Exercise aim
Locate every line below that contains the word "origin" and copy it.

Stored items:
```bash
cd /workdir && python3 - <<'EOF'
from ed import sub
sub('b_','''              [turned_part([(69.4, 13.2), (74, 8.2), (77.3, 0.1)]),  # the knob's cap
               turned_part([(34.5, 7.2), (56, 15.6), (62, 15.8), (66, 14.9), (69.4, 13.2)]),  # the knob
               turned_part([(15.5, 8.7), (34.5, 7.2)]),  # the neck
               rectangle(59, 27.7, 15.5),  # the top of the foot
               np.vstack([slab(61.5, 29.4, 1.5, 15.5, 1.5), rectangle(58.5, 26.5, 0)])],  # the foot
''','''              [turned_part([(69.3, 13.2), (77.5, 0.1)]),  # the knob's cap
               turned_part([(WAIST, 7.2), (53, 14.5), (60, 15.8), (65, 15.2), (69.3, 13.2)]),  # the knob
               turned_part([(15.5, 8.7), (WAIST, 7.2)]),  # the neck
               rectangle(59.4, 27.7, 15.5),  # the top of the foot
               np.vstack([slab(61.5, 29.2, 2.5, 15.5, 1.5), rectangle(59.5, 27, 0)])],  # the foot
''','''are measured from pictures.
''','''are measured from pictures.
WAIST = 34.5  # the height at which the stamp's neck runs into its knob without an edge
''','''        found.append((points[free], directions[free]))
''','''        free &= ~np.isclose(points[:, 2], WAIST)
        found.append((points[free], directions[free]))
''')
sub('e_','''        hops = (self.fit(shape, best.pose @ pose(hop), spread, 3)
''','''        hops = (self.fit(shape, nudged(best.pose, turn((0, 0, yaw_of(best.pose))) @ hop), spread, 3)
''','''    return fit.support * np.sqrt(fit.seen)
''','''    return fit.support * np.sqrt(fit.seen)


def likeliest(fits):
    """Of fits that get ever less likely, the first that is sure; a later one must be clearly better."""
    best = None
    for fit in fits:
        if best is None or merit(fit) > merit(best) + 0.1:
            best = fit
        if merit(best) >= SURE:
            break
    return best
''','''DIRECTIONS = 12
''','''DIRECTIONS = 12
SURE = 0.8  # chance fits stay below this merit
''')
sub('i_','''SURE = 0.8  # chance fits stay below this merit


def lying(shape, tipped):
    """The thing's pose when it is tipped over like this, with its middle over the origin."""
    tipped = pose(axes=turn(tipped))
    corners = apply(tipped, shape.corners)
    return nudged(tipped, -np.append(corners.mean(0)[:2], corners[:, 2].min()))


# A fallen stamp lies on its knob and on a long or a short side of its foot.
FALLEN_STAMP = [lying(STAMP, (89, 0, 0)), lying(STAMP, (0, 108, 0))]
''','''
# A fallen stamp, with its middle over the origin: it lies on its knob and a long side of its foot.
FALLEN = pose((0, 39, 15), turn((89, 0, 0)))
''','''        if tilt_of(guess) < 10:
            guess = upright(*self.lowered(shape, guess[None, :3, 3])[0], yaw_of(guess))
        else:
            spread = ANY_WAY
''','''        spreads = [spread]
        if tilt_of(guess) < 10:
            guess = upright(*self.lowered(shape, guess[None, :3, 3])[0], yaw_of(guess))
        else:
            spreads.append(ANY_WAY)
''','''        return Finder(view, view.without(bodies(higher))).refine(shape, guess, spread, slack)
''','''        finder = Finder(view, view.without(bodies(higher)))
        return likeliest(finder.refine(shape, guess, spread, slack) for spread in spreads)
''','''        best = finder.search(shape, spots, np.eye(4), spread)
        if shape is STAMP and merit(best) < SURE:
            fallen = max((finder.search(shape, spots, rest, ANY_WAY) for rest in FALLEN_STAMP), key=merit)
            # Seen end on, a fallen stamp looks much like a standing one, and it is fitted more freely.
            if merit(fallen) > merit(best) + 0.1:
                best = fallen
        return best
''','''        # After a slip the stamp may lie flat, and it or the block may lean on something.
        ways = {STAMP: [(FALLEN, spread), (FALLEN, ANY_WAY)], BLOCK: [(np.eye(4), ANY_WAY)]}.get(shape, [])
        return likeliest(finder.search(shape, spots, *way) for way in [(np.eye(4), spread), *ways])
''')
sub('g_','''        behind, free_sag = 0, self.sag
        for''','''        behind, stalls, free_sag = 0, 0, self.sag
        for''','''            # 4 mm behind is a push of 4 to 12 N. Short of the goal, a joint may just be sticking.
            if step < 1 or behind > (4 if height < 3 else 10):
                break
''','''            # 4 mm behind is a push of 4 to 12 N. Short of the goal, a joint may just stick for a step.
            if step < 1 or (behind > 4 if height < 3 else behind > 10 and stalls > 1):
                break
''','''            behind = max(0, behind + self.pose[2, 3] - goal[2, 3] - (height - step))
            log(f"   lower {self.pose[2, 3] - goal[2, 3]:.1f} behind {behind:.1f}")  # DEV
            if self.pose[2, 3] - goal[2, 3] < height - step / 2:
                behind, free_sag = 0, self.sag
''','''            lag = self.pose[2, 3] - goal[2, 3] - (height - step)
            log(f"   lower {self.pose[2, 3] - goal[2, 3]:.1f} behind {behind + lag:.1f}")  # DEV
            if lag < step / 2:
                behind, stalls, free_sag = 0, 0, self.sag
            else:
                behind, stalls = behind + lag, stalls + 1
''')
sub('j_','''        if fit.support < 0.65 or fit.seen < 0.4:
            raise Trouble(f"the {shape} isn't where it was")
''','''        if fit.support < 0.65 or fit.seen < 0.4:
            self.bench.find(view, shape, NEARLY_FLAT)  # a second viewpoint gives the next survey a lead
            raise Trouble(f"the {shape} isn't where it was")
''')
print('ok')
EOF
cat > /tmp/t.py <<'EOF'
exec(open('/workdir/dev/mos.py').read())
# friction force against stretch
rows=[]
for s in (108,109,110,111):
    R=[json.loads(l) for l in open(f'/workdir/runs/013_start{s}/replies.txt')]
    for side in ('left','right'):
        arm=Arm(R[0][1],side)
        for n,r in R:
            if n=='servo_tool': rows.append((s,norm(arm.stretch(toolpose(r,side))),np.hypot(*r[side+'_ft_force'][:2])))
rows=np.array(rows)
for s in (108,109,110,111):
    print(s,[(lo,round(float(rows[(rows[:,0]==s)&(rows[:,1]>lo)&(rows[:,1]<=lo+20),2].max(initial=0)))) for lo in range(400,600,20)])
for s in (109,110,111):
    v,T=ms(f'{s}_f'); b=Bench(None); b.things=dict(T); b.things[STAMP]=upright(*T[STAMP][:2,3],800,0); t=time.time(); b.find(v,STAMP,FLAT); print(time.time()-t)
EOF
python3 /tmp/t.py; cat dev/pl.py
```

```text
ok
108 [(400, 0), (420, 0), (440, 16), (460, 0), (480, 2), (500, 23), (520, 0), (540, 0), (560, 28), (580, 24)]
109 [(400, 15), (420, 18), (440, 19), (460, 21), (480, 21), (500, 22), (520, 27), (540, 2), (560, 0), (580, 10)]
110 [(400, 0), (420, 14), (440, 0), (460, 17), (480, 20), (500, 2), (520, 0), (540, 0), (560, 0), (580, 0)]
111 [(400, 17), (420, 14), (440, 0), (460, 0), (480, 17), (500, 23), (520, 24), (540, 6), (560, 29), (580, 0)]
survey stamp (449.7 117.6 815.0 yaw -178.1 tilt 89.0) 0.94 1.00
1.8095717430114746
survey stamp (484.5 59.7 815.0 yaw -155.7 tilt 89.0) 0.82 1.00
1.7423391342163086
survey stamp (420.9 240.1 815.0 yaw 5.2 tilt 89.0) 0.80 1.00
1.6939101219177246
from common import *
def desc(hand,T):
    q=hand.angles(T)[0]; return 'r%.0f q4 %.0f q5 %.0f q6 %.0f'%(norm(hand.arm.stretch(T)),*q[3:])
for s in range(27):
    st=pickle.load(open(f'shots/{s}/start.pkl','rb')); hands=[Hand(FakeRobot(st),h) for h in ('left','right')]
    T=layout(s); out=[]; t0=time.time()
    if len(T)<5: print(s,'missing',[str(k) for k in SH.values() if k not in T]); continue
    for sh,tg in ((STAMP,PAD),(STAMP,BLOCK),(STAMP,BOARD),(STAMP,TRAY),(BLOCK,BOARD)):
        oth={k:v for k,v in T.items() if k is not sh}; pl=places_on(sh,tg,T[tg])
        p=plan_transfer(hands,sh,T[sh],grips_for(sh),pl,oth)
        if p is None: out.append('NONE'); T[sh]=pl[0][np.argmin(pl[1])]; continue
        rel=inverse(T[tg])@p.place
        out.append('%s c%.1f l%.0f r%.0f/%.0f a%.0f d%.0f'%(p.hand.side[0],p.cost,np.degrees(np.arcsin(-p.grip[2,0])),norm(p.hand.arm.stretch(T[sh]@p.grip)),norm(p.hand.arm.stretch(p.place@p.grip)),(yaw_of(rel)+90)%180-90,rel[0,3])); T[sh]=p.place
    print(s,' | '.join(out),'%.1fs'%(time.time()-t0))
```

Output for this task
    """The thing's pose when it is tipped over like this, with its middle over the origin."""
# A fallen stamp, with its middle over the origin: it lies on its knob and a long side of its foot.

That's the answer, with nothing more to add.